If true, the 'Dinosaurs as Ecosystem Engineers' hypothesis has important implications for the evolution of terrestrial ecosystems. For example, early flowering plants were weedy opportunists that thrived in frequently disturbed environments, and avulsion-prone fluvial systems of the Cretaceous maintained by dinosaur megafauna may have promoted their early ecological proliferation. The closing of forest canopies predicted by the 'Dinosaurs as Ecosystem Engineers' hypothesis is also consistent with observed increases in angiosperm-seed size after the KPB, attributed to the emergence of dense forests following the extinction of dinosaur megafauna. Lastly, most Mesozoic mammals were likely terrestrial or semifossorial, matching expectations for an open rather than densely forested habitat. Widespread emergence of dense forest cover in the Paleocene may have therefore prompted the post-KPB rise of arboreal and frugivorous mammals, such as primates.

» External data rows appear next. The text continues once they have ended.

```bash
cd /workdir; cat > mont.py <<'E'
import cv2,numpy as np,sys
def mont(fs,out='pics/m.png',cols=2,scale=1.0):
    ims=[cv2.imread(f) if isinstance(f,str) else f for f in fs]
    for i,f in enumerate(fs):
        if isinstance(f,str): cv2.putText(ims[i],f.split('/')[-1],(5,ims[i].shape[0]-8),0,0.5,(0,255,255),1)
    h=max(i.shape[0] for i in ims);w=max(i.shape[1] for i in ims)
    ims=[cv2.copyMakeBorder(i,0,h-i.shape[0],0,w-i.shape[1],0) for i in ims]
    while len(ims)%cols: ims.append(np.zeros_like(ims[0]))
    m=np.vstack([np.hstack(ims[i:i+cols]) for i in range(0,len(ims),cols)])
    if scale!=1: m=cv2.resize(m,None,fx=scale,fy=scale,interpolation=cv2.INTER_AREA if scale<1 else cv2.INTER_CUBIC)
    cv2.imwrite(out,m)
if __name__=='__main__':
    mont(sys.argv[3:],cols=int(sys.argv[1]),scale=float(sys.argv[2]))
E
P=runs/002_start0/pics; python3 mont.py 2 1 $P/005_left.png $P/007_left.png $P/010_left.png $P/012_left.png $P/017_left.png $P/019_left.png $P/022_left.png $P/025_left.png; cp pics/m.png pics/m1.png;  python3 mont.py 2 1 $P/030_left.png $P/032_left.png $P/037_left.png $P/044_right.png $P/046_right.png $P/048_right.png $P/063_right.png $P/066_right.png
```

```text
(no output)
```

In sum, this work highlights the need for continued research on the Cretaceous-Paleogene transition in continental settings. It is increasingly apparent that abiotic drivers like climate change and tectonics have shaped the distribution and evolution of life; yet, as demonstrated here, life itself can also sculpt our planet. By bearing these relationships in mind, we may find that Earth's climate, landscapes, and biota have been tightly entwined throughout geologic history.